I ran: survey::svydesign(ids=~1, data=dat, weights= ~weight)

and then successfully ran my svyglm(), assigned to m21 , but when I then ran surveyCV::cv.svyglm(m21, nfolds = 10) again, I received this error:

Error in glm.fit(x = c(1, 1, 1, 1, 1, 1, 1, 1, 1, 1, 1, 1, 1, 1, 1, 1,  :
  NA/NaN/Inf in 'y'
In addition: Warning messages:
1: In Ops.factor(y, mu) : ‘-’ not meaningful for factors
2: In Ops.factor(eta, offset) : ‘-’ not meaningful for factors
3: In Ops.factor(y, mu) : ‘-’ not meaningful for factors

So I guess this is an error on my end? Maybe it dislikes the quasibinomial which I opt for because it avoids the non-integer successes warning?

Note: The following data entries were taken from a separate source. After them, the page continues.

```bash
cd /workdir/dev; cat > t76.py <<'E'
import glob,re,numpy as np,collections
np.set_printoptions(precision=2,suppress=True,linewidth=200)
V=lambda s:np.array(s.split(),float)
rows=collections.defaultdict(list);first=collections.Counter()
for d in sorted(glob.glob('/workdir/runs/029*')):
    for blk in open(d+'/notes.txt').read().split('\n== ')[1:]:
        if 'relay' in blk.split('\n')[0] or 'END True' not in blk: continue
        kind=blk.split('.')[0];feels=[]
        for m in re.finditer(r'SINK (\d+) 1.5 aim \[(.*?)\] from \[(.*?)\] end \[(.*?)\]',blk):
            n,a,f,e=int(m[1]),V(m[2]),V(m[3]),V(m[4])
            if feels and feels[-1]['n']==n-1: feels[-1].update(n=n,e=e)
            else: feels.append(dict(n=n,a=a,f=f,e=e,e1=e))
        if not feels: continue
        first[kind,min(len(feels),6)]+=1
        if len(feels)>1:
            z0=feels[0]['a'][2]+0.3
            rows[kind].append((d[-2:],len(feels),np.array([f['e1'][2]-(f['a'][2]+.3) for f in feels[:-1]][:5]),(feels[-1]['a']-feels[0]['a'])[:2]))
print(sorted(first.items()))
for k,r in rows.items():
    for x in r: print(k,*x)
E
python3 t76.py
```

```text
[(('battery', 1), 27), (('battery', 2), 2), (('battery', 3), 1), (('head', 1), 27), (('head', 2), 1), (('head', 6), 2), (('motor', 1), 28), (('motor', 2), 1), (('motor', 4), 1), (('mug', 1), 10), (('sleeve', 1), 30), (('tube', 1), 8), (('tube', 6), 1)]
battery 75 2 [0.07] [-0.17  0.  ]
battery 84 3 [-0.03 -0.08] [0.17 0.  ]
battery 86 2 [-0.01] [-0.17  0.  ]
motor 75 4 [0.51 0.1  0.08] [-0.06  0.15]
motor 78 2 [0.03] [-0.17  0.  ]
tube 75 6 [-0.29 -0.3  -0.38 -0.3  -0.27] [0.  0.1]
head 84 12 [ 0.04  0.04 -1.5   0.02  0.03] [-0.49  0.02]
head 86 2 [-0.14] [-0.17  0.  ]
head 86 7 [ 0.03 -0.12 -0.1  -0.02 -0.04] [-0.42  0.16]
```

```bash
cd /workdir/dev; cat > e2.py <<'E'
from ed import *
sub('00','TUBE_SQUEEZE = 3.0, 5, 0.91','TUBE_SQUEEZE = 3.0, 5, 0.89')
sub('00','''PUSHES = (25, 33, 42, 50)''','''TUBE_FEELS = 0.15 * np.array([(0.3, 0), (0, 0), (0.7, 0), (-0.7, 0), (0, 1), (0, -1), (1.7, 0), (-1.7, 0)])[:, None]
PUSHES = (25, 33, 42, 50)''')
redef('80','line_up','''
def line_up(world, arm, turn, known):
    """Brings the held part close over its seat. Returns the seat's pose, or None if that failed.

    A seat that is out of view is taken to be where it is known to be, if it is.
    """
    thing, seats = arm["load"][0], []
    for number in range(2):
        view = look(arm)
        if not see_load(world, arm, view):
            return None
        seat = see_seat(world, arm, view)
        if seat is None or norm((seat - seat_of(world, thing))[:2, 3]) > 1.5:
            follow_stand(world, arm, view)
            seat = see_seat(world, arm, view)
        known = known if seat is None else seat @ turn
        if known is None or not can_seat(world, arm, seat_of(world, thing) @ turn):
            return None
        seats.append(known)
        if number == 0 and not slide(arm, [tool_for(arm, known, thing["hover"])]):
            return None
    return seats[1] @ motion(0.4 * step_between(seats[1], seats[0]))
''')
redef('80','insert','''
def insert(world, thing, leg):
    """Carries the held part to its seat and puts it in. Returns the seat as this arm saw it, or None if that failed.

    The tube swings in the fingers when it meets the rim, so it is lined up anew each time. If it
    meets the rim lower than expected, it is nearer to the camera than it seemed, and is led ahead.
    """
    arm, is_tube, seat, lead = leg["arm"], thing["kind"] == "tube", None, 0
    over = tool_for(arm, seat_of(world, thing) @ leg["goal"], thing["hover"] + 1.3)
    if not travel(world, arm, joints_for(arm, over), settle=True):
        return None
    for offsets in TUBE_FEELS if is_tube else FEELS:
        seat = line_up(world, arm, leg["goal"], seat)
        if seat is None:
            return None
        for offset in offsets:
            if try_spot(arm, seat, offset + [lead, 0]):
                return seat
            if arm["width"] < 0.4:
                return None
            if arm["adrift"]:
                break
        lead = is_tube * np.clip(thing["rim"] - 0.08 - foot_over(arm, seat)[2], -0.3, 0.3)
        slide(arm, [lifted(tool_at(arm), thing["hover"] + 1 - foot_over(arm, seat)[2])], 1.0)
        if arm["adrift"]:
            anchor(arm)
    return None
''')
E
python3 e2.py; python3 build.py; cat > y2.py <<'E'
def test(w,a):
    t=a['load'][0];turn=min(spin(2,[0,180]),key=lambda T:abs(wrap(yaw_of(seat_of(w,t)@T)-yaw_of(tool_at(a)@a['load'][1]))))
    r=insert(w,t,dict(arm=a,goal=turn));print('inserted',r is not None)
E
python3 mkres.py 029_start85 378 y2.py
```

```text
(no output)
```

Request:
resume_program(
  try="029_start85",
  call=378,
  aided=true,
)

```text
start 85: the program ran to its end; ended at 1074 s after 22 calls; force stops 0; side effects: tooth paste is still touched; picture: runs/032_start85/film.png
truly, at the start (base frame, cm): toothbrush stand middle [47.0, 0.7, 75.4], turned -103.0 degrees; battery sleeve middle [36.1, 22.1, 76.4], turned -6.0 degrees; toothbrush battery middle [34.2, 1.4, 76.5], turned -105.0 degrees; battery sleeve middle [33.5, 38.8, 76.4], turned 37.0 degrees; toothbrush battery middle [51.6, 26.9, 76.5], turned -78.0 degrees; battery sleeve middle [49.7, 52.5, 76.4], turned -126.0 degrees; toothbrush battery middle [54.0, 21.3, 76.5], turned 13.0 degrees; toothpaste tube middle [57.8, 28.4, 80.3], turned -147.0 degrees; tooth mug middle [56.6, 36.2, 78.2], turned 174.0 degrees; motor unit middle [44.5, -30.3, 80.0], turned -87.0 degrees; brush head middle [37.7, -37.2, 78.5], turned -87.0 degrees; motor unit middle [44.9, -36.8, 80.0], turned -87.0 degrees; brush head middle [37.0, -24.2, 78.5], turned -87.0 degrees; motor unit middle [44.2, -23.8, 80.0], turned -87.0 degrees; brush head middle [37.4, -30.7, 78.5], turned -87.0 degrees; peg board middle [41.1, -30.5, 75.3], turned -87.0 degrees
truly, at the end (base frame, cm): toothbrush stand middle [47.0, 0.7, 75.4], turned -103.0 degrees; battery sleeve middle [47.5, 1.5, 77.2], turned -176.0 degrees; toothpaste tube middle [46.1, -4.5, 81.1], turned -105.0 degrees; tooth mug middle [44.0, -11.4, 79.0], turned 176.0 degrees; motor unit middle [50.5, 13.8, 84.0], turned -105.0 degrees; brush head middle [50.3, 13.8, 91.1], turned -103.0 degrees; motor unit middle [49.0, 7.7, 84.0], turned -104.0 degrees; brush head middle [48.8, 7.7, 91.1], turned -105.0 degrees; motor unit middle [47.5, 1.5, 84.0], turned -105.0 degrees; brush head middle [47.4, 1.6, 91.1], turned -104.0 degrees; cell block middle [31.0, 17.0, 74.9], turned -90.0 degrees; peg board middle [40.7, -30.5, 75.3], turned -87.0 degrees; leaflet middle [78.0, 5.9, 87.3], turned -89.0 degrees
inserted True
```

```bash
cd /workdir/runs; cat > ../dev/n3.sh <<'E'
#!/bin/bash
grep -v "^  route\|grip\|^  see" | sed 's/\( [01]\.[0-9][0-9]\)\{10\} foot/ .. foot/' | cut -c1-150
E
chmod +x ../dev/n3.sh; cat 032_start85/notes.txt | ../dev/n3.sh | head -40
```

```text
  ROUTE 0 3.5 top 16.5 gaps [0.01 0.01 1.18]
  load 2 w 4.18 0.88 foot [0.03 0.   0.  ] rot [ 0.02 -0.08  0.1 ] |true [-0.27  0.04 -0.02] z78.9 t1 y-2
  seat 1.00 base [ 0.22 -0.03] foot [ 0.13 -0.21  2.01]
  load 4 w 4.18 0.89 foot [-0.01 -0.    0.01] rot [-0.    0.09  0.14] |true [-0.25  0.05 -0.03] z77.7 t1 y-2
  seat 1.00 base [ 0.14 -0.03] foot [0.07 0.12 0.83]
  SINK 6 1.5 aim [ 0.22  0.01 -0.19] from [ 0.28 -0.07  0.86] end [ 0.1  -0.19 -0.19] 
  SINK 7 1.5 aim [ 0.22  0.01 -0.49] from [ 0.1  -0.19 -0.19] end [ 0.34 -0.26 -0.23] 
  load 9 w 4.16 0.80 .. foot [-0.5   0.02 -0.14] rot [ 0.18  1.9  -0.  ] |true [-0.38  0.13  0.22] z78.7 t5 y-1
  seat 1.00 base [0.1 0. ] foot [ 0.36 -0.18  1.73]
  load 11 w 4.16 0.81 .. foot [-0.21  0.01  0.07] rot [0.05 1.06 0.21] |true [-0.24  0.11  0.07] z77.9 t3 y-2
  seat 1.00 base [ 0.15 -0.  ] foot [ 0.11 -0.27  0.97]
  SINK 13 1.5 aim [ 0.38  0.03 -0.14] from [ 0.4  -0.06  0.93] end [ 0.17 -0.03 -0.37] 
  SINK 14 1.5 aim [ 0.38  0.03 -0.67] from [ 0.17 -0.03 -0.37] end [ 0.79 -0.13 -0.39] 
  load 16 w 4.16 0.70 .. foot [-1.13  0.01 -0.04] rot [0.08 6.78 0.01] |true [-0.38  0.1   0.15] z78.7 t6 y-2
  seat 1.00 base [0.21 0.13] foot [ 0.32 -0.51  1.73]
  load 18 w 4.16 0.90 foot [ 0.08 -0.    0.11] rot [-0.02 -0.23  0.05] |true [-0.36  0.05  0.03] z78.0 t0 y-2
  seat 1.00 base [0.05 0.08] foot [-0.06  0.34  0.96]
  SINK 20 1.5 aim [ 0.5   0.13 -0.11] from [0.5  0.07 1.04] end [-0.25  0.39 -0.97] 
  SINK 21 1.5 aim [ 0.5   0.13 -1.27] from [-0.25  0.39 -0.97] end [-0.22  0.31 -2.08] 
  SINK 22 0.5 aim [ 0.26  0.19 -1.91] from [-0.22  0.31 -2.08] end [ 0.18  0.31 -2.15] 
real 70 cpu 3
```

civilstat commented 2 years ago

Hmm. Those error+warning messages suggest that your response variable (mask ?) has NA, NaN, or Inf values, and/or it is a factor variable instead of a 0/1 variable. Is that true?

On the other hand, if that's true, you should be getting errors earlier when you run svyglm(), before you even get to cv.svyglm(). Could you post a reproducible example, including a small (fake) dataset, so that I can replicate the error and figure out what's causing it? http://adv-r.had.co.nz/Reproducibility.html

Finally, also try cv.svyglm(..., method="logistic"). Eventually our code will automatically detect whether it's linear or logistic, but we haven't implemented that yet.

amsutton commented 2 years ago

Ah, I see the error. Previously it hasn't mattered that my outcome was a factor, but when I assure the outcome is simply a binary variable, it works now. Thank you for being patient with me!

civilstat commented 2 years ago

No problem. I'm glad to hear it works now! Keep us posted if you have other feedback about the package or you think of features you might need that aren't implemented yet.

civilstat commented 2 years ago

@amsutton As of March 1, 2022, the latest package version v0.1.2 (on GitHub but not yet on CRAN) now allows logistic regression to use factor response variables. Thanks again for bringing up this issue!